When a graft is the right call

Not every patient's vein anatomy can support a fistula — and some patients need to start dialysis sooner than fistula maturation allows. In those cases, an AV graft is the right answer: a small, biocompatible tube tunneled beneath the skin to connect an artery to a vein, creating the high-flow access dialysis requires.

Grafts can be used much sooner than fistulas — within 2–4 weeks, and some "early-use" grafts within days. They require slightly more active maintenance because they narrow predictably at the venous end.

With the right surveillance and timely angioplasty, modern grafts last for years.

How it works

The procedure, step by step

01
Vessel mapping
An ultrasound identifies a suitable artery and vein in the arm or thigh for the graft to connect. Locations are chosen for durability and ease of cannulation.
02
Outpatient placement
Under local anesthesia and light sedation, Dr. Anton tunnels a small synthetic tube (the graft) under the skin between the artery and the vein. Typical procedure time is 60–90 minutes.
03
Short healing window
Unlike fistulas, grafts can usually be used within 2–4 weeks of placement — sometimes immediate-use grafts can be cannulated within 24–72 hours.
04
Active maintenance
Grafts narrow predictably at the vein outflow over time.
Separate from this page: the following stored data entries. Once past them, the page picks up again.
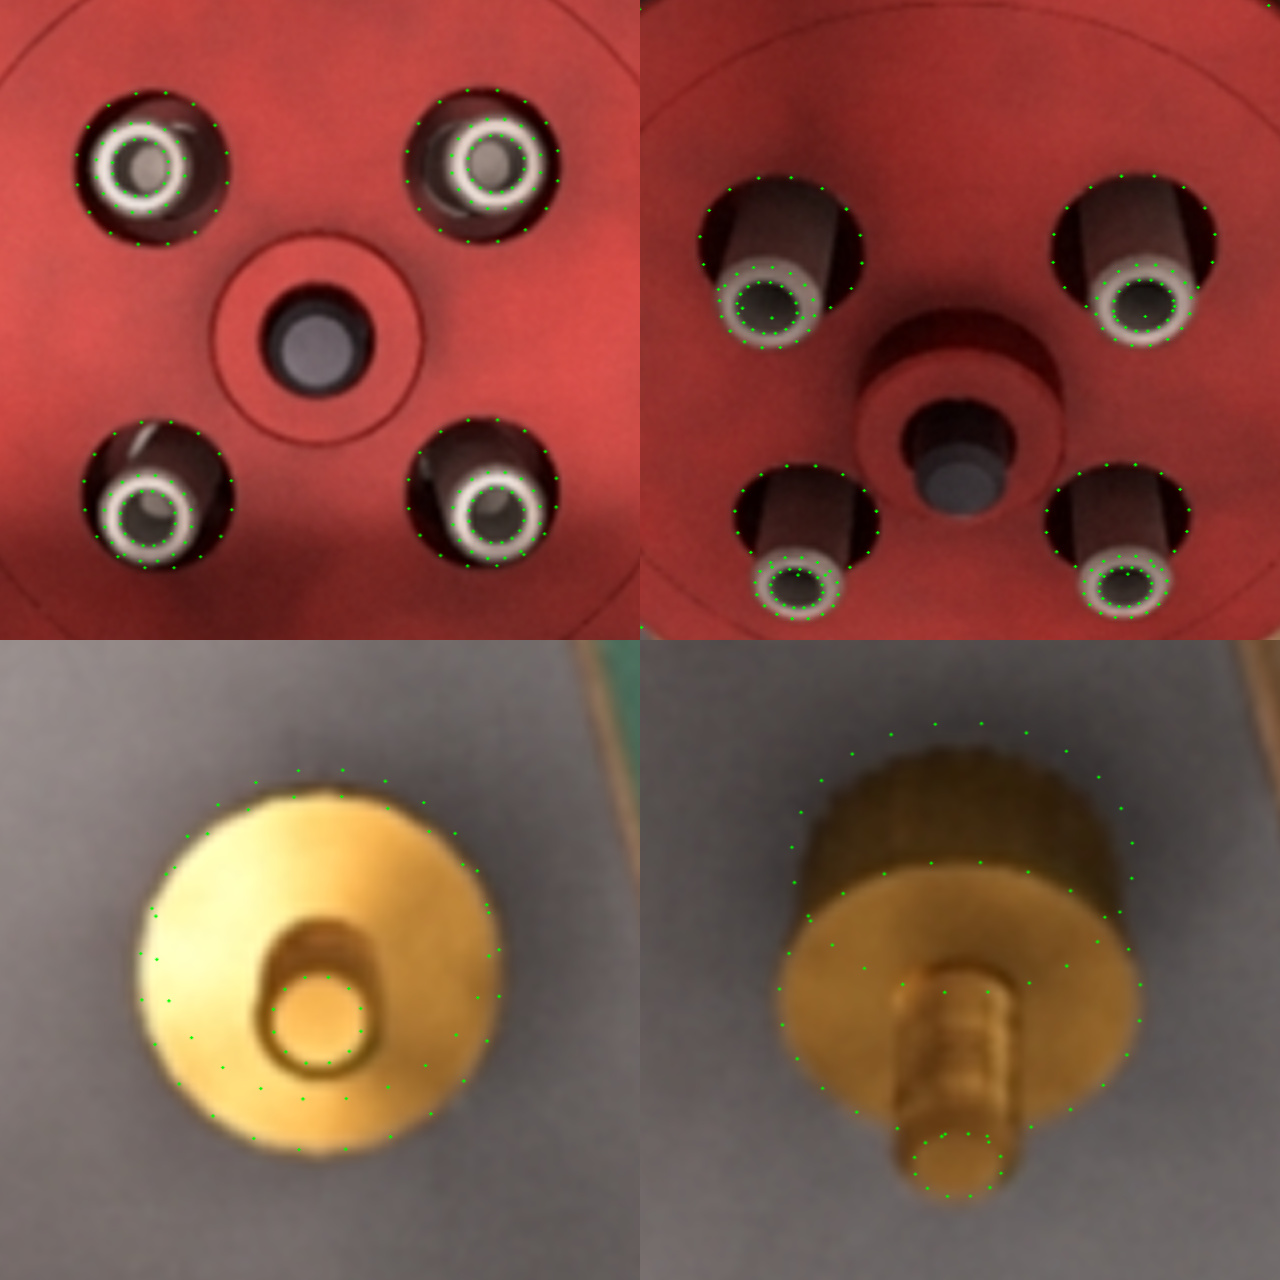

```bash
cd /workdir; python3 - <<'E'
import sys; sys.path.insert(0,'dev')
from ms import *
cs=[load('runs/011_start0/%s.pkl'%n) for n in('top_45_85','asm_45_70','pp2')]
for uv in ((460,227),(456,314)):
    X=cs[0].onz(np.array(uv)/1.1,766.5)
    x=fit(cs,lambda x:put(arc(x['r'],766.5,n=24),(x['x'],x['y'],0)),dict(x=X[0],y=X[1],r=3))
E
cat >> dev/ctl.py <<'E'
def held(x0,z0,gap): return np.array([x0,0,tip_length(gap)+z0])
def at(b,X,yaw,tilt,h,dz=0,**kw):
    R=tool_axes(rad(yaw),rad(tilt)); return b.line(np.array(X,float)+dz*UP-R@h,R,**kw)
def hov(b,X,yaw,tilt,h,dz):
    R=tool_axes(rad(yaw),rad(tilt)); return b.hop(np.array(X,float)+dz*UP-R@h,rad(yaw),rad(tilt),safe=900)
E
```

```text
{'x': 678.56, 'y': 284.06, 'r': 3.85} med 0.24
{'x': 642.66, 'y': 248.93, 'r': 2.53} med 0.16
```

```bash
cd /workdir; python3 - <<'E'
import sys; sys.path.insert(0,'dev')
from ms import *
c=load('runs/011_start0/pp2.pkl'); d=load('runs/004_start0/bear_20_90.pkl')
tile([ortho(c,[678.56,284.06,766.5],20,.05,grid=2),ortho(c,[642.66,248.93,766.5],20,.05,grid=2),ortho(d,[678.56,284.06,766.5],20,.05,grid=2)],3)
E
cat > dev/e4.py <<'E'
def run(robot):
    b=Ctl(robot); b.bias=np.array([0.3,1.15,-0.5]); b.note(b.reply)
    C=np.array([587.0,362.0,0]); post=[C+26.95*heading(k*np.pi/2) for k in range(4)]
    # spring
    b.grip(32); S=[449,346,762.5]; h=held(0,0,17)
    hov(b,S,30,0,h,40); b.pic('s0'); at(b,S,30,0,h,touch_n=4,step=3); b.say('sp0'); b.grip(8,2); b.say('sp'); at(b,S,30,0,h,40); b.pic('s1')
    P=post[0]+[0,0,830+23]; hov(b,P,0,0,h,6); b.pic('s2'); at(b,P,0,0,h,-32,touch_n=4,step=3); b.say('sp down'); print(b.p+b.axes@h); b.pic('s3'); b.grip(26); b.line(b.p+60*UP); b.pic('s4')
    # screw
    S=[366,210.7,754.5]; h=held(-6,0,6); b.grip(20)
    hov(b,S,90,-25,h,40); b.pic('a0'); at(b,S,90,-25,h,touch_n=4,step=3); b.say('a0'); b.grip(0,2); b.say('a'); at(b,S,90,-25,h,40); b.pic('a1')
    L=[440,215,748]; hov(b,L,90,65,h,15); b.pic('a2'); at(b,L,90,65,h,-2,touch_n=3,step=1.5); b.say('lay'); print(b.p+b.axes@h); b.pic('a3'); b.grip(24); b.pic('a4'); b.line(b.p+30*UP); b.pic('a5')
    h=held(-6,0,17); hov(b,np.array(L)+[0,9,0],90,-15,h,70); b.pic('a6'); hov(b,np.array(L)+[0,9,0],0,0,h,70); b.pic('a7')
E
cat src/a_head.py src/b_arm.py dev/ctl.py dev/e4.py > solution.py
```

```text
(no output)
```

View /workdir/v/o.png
Regular surveillance lets us treat narrowings with angioplasty in the office before they cause access failure.
Why Dr. Anton

Placement plus surveillance, under one roof

Grafts are unforgiving — small narrowings progress quickly to clots. The advantage of having Dr. Anton both place and monitor your graft is continuity: he knows the geometry of your access from the day it was created and can act on ultrasound findings the same week.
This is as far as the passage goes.